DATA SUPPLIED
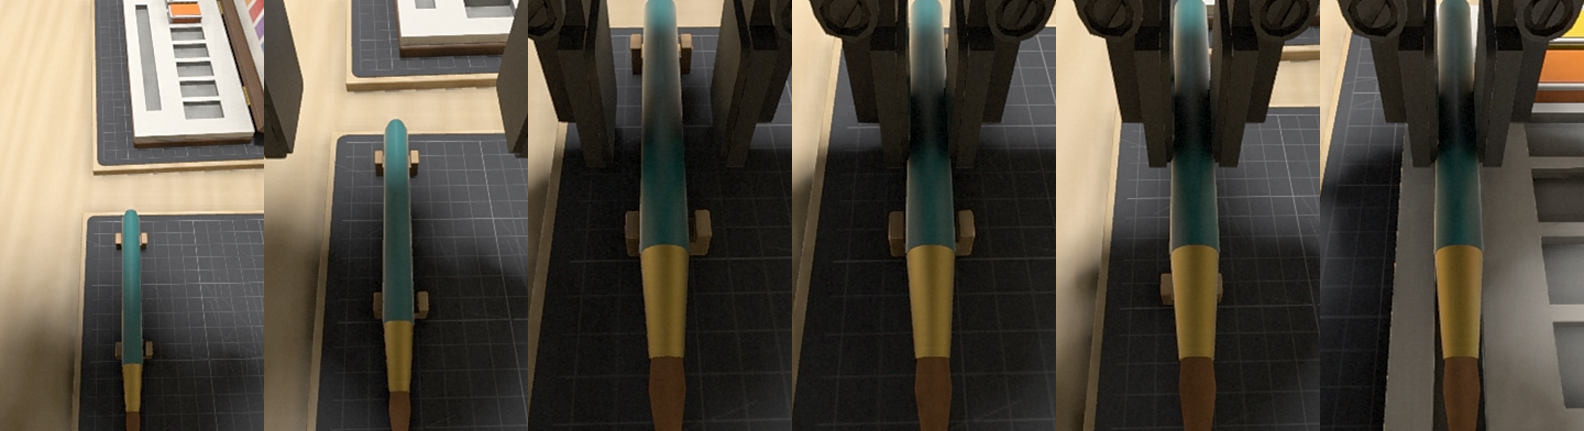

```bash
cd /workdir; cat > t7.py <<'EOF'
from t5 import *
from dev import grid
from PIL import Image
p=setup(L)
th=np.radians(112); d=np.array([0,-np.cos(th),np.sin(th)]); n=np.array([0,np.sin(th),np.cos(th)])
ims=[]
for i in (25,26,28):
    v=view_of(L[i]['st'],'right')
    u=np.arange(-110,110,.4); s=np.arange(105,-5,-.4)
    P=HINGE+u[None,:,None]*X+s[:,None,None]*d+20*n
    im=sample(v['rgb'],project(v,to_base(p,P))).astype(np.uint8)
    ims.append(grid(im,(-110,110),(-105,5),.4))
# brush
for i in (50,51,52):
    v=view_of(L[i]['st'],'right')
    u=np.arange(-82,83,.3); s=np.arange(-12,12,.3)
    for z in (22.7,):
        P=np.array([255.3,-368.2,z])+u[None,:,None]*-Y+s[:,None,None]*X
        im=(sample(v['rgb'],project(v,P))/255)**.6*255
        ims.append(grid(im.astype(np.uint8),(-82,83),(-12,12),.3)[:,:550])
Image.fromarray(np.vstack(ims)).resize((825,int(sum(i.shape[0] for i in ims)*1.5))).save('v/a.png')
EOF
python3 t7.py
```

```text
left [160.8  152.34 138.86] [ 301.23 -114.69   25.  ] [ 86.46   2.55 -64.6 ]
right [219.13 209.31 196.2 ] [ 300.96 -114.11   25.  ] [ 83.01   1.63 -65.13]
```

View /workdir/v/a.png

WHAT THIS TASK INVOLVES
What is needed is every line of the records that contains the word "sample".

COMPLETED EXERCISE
    im=sample(v['rgb'],project(v,to_base(p,P))).astype(np.uint8)
        im=(sample(v['rgb'],project(v,P))/255)**.6*255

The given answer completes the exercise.